The cable of configuration of FIG. 1 is relatively inefficient for appreciable distances, since it is unshielded and therefore radiates omnidirectionally without modulation over the length of the cable, ignoring the slight effect certain materials used in the outer sheath may have on the radiation level. Therefore, a more practical approach towards achieving a radiating cable for high frequency energy is to partially shield the cable, as shown in FIG. 3, for example, to control the radiation losses over the length of the cable (downline attenuation losses), and, more importantly, to directionally control the radiated signal transmitted by the cable.

Windows and slots of various types have been used in the prior art and are generally well known in the field of leaky coaxial cables. However, in the prior art configurations, the use of a field perturbing element such as now disclosed was not known, and therefore, previous antenna/transmission lines have required the provision of relatively large windows or slots in the outer shield to achieve the desired coupling strengths demanded of certain cable applications. Unfortunately, this has resulted in the loss of directional control over the radiated signal from these cables in tunnels or other areas where large ground planes are involved with the incumbent necessity that such cables cannot be mounted on the walls of such tunnels because of the in crease in downline attenuation. The requirement for mounting such cables spaced from the ground plane walls naturally becomes a very expensive and cumbersome necessity.

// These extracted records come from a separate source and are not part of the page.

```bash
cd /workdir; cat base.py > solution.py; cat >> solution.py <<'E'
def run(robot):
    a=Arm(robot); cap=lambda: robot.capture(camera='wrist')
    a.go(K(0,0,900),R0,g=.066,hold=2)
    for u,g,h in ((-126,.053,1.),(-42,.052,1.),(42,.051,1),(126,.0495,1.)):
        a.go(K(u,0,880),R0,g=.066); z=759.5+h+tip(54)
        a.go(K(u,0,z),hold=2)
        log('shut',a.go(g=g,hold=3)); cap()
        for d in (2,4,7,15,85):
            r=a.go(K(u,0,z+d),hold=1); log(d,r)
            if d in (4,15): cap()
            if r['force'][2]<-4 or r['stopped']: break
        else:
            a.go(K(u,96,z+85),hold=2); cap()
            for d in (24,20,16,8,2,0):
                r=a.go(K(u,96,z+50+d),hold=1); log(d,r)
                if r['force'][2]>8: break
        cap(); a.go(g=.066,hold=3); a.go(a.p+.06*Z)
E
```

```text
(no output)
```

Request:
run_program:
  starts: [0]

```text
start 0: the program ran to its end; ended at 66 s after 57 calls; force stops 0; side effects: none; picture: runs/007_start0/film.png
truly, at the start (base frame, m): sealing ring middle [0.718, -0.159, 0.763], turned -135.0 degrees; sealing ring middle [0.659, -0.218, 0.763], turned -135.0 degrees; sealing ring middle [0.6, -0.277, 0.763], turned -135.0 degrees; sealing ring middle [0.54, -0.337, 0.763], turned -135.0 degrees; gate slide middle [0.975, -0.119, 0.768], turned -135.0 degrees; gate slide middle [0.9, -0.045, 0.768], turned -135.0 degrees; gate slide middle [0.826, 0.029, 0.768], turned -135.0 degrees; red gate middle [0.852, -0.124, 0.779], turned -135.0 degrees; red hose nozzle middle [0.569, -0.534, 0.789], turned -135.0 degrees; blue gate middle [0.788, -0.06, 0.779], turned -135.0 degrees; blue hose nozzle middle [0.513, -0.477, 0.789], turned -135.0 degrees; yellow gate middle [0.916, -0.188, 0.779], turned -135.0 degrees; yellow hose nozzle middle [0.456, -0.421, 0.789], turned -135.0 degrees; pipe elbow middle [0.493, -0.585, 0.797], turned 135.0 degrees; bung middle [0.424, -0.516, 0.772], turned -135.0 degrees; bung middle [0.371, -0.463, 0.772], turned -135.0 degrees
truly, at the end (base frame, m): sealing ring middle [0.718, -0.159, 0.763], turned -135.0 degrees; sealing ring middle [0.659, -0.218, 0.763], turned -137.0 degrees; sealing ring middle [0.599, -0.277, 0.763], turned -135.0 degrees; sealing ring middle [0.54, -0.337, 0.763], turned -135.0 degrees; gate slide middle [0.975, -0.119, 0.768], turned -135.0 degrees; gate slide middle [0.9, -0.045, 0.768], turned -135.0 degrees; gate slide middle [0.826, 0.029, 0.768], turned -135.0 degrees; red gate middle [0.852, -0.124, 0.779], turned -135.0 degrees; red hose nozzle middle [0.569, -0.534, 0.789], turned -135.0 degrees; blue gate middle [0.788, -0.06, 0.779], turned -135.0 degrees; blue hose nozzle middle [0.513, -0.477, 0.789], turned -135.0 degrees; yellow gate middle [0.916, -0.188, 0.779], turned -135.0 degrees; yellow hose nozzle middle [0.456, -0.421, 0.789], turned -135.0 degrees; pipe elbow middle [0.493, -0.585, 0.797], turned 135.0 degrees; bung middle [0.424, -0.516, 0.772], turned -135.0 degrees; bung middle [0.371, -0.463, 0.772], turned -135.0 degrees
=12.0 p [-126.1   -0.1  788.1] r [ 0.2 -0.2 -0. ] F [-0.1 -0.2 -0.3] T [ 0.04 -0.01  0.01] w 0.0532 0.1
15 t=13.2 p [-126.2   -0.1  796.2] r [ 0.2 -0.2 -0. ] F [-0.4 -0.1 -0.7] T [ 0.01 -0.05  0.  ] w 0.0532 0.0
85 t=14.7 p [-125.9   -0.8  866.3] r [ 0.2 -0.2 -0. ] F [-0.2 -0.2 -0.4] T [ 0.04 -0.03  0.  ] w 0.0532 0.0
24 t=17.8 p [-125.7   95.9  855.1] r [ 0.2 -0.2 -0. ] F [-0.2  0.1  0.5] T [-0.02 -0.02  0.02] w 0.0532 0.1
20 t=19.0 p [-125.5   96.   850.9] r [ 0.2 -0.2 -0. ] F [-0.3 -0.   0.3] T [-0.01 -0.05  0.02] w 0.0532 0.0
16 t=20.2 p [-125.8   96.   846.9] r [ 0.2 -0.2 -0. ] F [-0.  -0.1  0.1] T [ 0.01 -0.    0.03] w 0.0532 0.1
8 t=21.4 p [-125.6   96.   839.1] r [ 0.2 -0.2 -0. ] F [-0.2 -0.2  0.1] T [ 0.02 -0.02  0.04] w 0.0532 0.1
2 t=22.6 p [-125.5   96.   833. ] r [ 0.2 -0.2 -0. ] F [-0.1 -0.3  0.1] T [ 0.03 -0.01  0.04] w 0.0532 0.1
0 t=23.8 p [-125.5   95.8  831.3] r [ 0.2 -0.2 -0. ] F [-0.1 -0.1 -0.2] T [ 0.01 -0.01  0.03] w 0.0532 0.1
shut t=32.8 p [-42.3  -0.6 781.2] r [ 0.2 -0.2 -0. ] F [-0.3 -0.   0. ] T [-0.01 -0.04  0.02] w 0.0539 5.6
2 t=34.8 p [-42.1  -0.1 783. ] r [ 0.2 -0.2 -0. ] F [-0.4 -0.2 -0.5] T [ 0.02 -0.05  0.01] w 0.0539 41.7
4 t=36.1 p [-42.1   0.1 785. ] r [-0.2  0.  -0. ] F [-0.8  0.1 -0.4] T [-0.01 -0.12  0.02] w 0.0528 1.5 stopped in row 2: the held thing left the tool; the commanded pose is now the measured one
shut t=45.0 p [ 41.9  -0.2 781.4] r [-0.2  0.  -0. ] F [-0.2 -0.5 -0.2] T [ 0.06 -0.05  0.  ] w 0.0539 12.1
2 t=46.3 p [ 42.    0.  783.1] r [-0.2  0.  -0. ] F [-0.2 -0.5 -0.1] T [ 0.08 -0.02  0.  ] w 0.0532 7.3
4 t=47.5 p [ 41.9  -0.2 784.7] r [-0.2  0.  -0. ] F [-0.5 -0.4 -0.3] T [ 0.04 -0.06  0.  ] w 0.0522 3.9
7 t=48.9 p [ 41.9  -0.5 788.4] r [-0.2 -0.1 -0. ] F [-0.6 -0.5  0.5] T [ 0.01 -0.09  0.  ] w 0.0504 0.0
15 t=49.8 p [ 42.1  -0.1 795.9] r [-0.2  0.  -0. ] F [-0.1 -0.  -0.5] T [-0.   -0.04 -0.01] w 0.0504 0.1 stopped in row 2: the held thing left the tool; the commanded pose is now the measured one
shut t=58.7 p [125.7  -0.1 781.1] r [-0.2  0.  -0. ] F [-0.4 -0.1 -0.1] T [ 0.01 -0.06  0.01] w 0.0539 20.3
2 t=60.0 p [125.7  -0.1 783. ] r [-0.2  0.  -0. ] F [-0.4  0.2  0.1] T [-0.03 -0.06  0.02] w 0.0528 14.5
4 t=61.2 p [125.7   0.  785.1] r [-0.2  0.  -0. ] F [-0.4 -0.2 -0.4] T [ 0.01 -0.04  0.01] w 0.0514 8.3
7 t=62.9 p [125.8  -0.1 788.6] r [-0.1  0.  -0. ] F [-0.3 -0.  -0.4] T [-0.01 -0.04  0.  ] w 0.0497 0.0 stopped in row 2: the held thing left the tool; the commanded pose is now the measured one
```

The present discovery that the field perturbing element intensifies the signal radiated from the transmitting cable has resulted in a cable design such as shown in FIG. 3, for example, where the radiated signal through the slots 8 is intensified by reason of the presence of the unshielded portions of the field perturbing element(s) 3 in the slot area. The radiated energy furthermore is directionally controlled through one side only of the cable because of the shielding element or layer 7. Since, when compared to radiating cables not having a field perturbing element incorporated in their structure, the cable of the present invention can radiate at a stronger level for a particular signal strength transmitted down the cable, or can radiate at a particular level over a longer cable length before downline attenuation losses must be compensated for, the advances in the art provided by the present invention immediately become evident.

Certain variations in the composition of the field perturbing element 3 are within the scope of the present invention. It has been discovered that the field perturbing element 3 need not necessarily be a good electrical conductor in the usual sense to enable its functioning as a field perturbing element. The only essential requirements, insofar as its composition is concerned, is that its electrical conductivity properties (or, stated in the reverse sense, the dielectric constant of the material) must be different than those of the dielectric layer; preferably, for achievement of the best radiation characteristics of the cable, they should be substantially different from those of the dielectric layer. Thus, assuming that the field perturbing element is a relative nonconductor, the essential characteristic is that its dielectric constant is substantially different from the dielectric constant of the dielectric layer so that the field surrounding the center conductor when a signal is transmitted therethrough is perturbed as it crosses the field perturbing element. Preferably, the field perturbing element is a conductor, such as aluminum, or synthetic resin that has been made relatively conductive by the addition of a suitable-conductive material to its composition.

The size of the field perturbing element has been found to materially affect the radiated signal strength, while the electrical conductivity of the element itself does not appear to be a greatly significant factor, aside from considerations mentioned above in connection with the dielectric layer. Aluminum and copper function in a similar manner when tested as field perturbing elements.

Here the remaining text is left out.